DDOG - Datadog: Soaring Like A Meme Stock But The Juice Will Run Out

2024-01-10 10:29:02 ET

Summary

  • Datadog's stock has surged 50% in the last two months alone, perhaps due to the generative AI potential.
  • The company maintains a net cash balance sheet and generated a GAAP profit in the latest quarter.
  • I explain why growth rates are unlikely to accelerate meaningfully in the near term based on analysis of cRPO.
  • Consensus estimates for the company's growth rates look aggressive, and its valuation is rich against those expectations.
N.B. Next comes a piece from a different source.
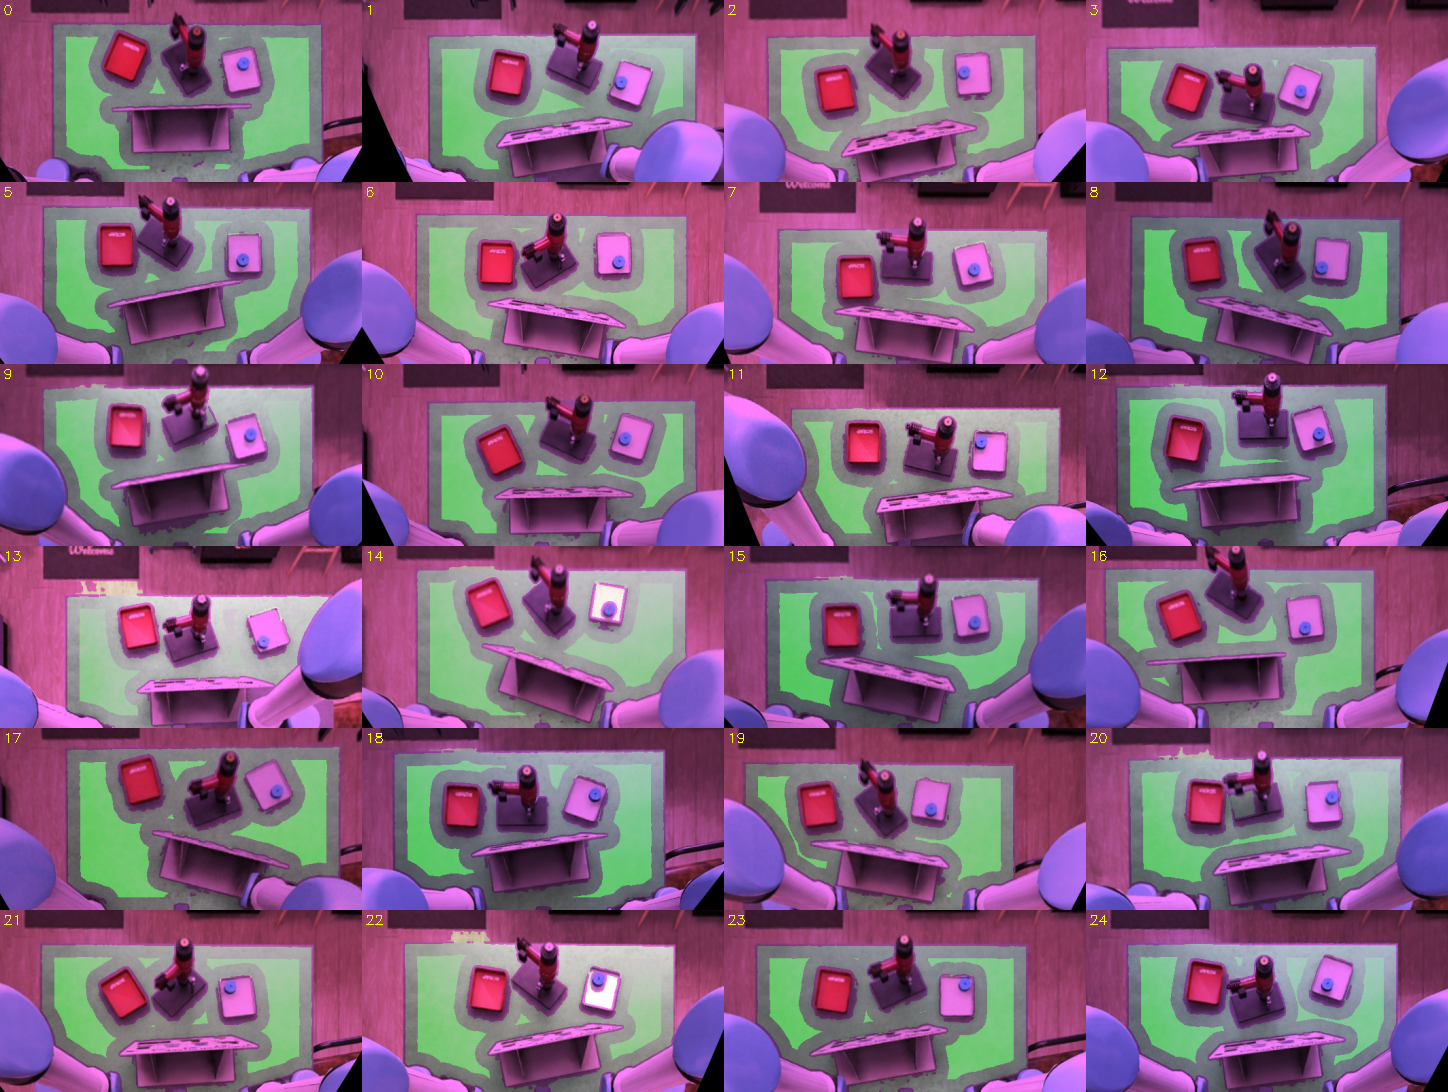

It can be uncomfortable to watch high-flying growth stocks continue to soar and soar, but valuation will always matter at some point. Case in point: Datadog ( DDOG ) is a name which feels like it should get a generative AI boost even if growth rates continue to decelerate at an alarming pace. The stock’s upward surge over the last two months alone may be indicating that Wall Street expects an inflection in revenue growth at some point, with investors perhaps hoping for an aggressive “Nvidia moment” in capitulation. I argue to the contrary - consensus estimates look aggressive, and DDOG’s valuation looks rich against those aggressive expectations. Wall Street appears to be making similar mistakes as they did heading into the 2022 tech stock crash not too long ago. While the quality is undeniably high here, investors must not ignore the importance of minding valuation. I reiterate my neutral rating for the stock.

DDOG Stock Price

DDOG is a profitable tech stock, but that hasn’t stopped it from showing strong gains amidst a tech melt-up. The stock is up 50% in the last two months alone.

Data by YCharts

I last covered DDOG in September where I recommended avoiding the stock due to the overvaluation. The stock has jumped another 25% since then, but I caution against extrapolating the strong stock returns with continued future outperformance. While it may very well be possible that DDOG sees an acceleration in top-line growth at some point, I'm of the view that the optimism is more or less priced in at this point.

DDOG Stock Key Metrics

In its most recent quarter, DDOG delivered 25.4% YoY revenue growth to $548 million, surpassing guidance of $525 million.

2023 Q3 Presentation

DDOG entered 2023 with a deeper product portfolio than many tech peers, which has enabled it to sustain stronger growth rates than smaller peers (albeit inclusive of meaningful deceleration in growth). DDOG was able to grow its customer count at an impressive 2.7% QoQ clip (though this should accelerate as the macro environment improves).

2023 Q3 Presentation

DDOG saw its dollar-based net retention rate dip to “slightly below 120%,” which is still an impressive rate that has undoubtedly contributed to the top-line growth. DDOG has a strong track record of cross-selling new products to existing customers.

2023 Q3 Presentation

DDOG generated $130.8 million in non-GAAP operating income, surpassing guidance of $102 million. DDOG was able to even post positive GAAP net income for the first time since 2022. The company was actually generating positive GAAP operating income heading into early 2022 before it decided to invest aggressively in headcount. The company generated an operating loss in the latest quarter but the interest income earned from its cash balance helped swing the bottom-line positive.

2023 Q3 Supplemental

DDOG ended the quarter with $2.3 billion of cash vs. $741 million of convertible notes. Together with the GAAP profitability, this represents a bulletproof balance sheet position.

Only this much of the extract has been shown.